Certainly, those portions of the Newsletter that identify particular groups including the FHA are confined to extracts from other publications including a number of newspapers. Nevertheless, although the reference to the FHA is confined relevantly to what I would accept as a sanitised version of the first matter complained of, the Newsletter singles out the FHA among a limited number of others as a group apparently worthy of particular mention in the context of a newsletter whose express objective is to focus on the "activities and mental health implications of destructive groups". It would, in my opinion, be open to an ordinary reasonable reader to infer "guilt by association" between those groups and the FHA.
In my opinion, therefore, I regard the second matter complained of as being in a different category to the first matter complained of. In my view it would be open to the ordinary reasonable reader, when considering that matter as a whole, to conclude that it carried the imputation in question. It follows, with respect, that I consider that the primary judge erred in failing to determine that the second matter complained of was reasonably capable of carrying imputations 12(d), 13(b) and 14(b).
The first and second respondents' Notice of Contention
The first and second respondents' Notice of Contention concerned paragraph 15 of the ASC. It is unnecessary to consider it further as those respondents and the appellants have reached agreement as to its disposition, which is reflected in the order proposed in [56(e)] and [56(f)] below.

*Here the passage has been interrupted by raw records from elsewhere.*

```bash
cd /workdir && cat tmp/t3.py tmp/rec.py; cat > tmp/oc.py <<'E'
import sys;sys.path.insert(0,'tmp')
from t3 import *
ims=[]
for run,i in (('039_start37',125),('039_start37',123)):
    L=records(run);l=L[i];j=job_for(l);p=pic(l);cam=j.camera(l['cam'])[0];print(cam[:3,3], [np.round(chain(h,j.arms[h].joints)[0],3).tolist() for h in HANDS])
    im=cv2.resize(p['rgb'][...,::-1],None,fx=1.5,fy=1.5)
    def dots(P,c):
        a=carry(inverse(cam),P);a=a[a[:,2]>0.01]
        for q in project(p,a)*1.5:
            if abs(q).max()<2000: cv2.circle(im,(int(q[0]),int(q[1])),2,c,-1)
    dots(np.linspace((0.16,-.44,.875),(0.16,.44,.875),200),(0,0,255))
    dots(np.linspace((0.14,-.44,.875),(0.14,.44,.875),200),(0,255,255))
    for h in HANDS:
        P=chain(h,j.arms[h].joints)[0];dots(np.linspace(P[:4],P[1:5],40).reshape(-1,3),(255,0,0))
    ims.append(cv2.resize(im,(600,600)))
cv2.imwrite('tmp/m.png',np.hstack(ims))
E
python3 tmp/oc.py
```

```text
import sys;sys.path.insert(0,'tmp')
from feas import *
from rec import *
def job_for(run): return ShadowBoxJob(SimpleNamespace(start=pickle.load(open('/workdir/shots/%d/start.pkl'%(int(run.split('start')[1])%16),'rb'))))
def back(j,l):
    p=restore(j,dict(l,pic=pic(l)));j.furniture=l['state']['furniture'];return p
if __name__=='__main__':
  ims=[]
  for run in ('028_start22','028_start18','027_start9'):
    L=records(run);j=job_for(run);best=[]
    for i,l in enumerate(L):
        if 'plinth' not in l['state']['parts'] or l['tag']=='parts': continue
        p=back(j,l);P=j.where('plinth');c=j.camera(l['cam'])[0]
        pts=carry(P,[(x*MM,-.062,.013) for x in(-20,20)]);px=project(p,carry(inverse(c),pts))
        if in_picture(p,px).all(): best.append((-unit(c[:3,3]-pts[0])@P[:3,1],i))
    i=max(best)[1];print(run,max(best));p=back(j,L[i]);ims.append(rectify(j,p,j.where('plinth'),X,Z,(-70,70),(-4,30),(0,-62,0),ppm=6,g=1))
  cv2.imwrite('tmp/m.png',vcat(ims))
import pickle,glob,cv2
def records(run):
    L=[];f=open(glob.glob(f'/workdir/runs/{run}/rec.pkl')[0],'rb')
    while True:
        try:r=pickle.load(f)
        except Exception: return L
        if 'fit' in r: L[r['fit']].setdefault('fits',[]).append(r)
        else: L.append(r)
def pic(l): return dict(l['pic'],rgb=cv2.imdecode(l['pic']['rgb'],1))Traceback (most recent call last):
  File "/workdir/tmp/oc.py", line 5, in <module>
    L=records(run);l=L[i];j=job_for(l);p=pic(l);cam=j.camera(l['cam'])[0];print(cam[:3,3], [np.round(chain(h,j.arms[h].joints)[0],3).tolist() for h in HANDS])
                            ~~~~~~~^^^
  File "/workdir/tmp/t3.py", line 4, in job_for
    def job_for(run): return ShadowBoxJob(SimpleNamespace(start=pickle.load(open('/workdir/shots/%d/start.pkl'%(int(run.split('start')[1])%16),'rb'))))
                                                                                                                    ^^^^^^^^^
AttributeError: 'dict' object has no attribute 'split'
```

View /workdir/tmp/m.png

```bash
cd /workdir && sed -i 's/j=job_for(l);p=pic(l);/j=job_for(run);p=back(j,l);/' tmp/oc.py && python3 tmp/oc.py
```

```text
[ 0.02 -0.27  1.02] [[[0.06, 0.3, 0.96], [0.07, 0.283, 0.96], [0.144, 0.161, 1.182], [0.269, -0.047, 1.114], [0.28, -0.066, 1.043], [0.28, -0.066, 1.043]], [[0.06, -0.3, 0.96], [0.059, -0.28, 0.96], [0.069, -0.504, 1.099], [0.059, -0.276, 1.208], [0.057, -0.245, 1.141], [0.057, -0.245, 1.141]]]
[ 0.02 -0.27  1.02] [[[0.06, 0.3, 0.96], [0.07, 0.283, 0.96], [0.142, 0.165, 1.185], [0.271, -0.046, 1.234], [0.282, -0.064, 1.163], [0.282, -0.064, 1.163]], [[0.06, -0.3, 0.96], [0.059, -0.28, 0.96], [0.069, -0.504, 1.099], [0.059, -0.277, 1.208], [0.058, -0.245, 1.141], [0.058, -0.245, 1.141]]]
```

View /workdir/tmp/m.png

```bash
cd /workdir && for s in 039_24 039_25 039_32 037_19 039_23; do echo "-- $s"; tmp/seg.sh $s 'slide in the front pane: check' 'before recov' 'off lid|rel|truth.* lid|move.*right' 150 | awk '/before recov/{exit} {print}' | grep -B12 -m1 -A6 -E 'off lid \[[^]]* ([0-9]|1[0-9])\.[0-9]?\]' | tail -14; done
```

The parties were also in agreement as to a further amendment to his Honour's orders relating to imputation 6(i) which is reflected in the orders proposed.
Conclusion
I would propose the following orders:
(a) Appeal allowed in part;
(b) Vary Order 1 made by Levine J on 19 February 2004 by deleting therefrom the reference to imputation 6(i) and by adding thereto a reference to imputations 12(d), 13(b) and 14(b);
(c) Vary Order 2 made by Levine J on 19 February 2004 by adding thereto a reference to imputation 6(i);
(d) Vary Order 3 made by Levine J on 19 February 2004 by deleting therefrom the reference to imputations 12(d), 13(b) and 14(b);
(e) Order that paragraph 15 of the Amended Statement of Claim be struck out but that leave be granted to the appellants to replead the allegation of republication of part of the first matter complained of by its inclusion within the second matter complained of by filing a further amended statement of claim within 21 days of the date of those orders;
(f) Order that the appellants pay the first and second respondents' costs of the republication issue including the costs of the Notice of Contention;
(g) Order that the first and second respondents pay the costs of the appeal with respect to the first matter complained of;
(h) Order that the third respondent pay the costs of the appeal with respect to the second matter complained of but to have, if qualified, a certificate under the Suitor's Fund Act, 1951.
YOUNG CJ in Eq: I agree with Tobias JA.